Your Mind is a Fish Tank

The most gorgeous fish tank I’ve ever seen, found at Chester Zoo.

A Theory on how to be more creative, inspired by Julia Cameron's 'The Artist's Way'. Depression left my tank murky and empty. Here’s how I cleaned it, restocked it, and started creating again.

For a long time my head has felt like a dirty fish tank. Murky water. Dead fish at the bottom. Overgrown plants tangling everything together. Depression had turned my creativity stagnant. This visual hit me whilst reading The Artist’s Way.

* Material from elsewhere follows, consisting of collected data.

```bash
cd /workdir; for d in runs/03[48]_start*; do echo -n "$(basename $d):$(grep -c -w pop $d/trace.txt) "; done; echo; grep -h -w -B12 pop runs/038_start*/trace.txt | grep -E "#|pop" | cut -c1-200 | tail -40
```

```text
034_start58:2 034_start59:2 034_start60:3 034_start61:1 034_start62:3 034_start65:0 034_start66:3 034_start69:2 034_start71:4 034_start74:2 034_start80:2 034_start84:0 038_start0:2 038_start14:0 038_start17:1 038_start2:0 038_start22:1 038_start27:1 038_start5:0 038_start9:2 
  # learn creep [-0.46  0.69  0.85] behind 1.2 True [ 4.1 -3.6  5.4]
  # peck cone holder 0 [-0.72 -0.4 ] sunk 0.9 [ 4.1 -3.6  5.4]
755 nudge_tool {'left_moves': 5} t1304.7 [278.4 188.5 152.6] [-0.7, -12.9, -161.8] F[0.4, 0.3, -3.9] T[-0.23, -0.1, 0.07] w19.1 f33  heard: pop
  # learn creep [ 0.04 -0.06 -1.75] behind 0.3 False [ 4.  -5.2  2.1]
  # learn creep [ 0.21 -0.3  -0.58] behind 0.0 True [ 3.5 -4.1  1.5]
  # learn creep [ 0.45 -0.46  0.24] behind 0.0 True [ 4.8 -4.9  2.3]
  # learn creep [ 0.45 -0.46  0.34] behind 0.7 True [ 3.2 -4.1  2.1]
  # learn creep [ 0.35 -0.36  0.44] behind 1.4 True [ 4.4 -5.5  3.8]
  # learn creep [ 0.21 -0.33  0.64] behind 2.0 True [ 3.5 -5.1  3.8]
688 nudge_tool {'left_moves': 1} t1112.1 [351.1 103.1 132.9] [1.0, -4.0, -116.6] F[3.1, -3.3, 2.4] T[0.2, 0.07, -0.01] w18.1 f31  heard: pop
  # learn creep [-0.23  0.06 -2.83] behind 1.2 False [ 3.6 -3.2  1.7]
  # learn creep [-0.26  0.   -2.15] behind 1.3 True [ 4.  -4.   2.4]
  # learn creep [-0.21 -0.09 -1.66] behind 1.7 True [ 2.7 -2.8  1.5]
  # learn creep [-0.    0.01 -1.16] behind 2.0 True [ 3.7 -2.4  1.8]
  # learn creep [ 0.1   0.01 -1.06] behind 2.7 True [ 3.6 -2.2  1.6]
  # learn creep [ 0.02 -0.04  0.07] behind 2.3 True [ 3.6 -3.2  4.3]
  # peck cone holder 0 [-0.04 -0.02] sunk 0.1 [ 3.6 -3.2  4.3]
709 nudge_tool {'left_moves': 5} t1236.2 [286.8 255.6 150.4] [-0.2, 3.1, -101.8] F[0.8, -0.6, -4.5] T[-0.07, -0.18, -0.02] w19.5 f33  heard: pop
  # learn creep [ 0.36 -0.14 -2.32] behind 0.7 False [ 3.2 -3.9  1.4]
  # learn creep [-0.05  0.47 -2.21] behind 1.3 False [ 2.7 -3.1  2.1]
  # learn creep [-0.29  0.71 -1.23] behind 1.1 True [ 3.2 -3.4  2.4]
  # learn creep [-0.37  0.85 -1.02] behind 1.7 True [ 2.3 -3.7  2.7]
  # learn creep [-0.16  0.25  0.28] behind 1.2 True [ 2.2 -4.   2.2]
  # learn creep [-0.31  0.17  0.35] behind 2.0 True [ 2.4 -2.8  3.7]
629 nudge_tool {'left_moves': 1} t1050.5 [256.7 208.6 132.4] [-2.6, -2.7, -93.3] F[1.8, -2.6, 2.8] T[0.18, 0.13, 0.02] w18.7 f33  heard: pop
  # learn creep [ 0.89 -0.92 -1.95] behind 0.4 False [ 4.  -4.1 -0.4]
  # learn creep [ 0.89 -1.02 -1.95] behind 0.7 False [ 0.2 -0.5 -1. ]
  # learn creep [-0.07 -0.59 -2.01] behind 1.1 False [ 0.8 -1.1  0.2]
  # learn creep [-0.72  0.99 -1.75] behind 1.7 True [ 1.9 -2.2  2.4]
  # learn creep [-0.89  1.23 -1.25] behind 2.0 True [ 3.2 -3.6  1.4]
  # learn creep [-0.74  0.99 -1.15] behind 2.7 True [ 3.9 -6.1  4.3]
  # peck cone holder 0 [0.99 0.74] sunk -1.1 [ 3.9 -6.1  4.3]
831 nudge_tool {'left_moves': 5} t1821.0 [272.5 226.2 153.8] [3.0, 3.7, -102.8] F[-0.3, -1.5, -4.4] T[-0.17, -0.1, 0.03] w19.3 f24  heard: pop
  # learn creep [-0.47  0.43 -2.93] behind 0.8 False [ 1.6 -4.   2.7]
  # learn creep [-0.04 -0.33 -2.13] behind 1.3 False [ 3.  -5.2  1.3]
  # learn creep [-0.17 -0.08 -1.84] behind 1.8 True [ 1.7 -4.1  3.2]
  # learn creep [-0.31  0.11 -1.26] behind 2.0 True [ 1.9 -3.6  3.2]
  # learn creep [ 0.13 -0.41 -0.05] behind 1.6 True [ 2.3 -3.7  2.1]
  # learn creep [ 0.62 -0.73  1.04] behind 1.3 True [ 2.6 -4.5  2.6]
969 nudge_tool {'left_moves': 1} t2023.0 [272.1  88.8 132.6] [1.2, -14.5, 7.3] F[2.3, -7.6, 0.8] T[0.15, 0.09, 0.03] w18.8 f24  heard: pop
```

It’s a book that guides you through a 12 week path to healing your creativity. Every day you must do morning pages and every week an Artist Date. The first aims to cleanse your mind and the latter to ‘fill the well’.

I didn't want to do an Artist Date, and add new projects, new ideas, new responsibilities to a place that frankly was an inhospitable environment. What’s the point? Anything I add would just rot in the mess.

That’s when I visualised my mind as a fish tank, and once I saw it that way, everything clicked.

The Fish Tank Theory

Your mind is a fish tank.

Picture a perfect one (or look at my favourite above). The water is clean, the fish are thriving, and the plants are vibrant. There’s variety, balance and systems to keep everything in order (filters, water changes, and a healthy population).

That’s a creative mind at peak performance:

  • Clean water = clarity, peace of mind, self-care. Thoughts move clearly without self doubt or overthinking.

  • Fish = new ideas, projects and sparks of inspiration.

  • Plants + Rocks = supportive habits, anchors and structure.

  • Filter system = Regular movement and rest to stay energised, or tools inside the tank to stop it getting murky.

  • Balanced in and out, steady flow of ideas and execution

Every time you write, design, post or perform, you take a fish out of the tank. That’s you using your creativity. If you take fish (ideas) out every single day; brainstorms, content, problem solving, projects, music, songs, posts etc, without ever refilling the tank, it’ll run dry.

If you’ve ever felt creative block, burnt out, stagnation or just ‘off’; I guarantee it’s because you didn’t look after your tank.

So, the real work of a creative isn’t only to “do the work.” It’s to care for the tank itself…

Step One: Cleaning the Tank

If your mind feels murky, you have to start here. Before you refill the tank, you need to reset the home. For me that’s:

  • Journalling daily to clear mental sludge.

  • Therapy and Reaching out to friends/family.

  • Sweat it out through exercise or saunas.

  • Relaxation through baths and early nights.

  • Nutrition to be energised.

I also decided to add something, a tool to live in the tank to help me keep it clean; medication (antidepressants) to maintain the balance of chemistry.

It’s not glamorous. It’s maintenance. But once I reframed it as “tank care,” it stopped feeling like a list of shoulds and started to feel like an act of love.

Step Two: Restock the Tank

Then comes the fun part: adding fish, and plants back in.

This is the Artist Date- time alone to feed your inner creative. It can be as small as a 20-minute walk, or as big as a solo trip. The point is to spark inspiration and restock your tank with new life.

From the small playful ideas you use once, to the big long-lasting projects. Or even the rare weird ideas that only show up once in a decade. They all matter.

Give yourself permission to play.

  • Buy something silly for your inner child (I have a remote control car)

  • Go on a colour walk, spotting only yellow things.

  • Try an art class? Dance? Pottery? Whatever you’ve always wanted to do.

  • Wander a new street, Visit a local charity shop, do something you wouldn’t usually do.

Not every fish needs to become a business plan. Some are just for swimming around, making the tank prettier. Doodle. Sing. Dance. Collect shells. A tiny fish, is still a fish.

The whole part of this process is rediscovering yourself, entertaining your soul, and doing things that feel good, or new, or uncomfortable, to grow as a person.

The Balance

Creativity isn’t just making something. It’s an ecosystem.

  • Only output? The tank empties.

  • Only input? The tank gets overcrowded.

  • Balance both, and it’s a thriving environment.

Your creativity depends on the health of your tank. So does your mindset.

Before you pressure yourself to “be more creative,” or even “be more positive” ask instead:
What does my tank need today? Cleaning or new fish?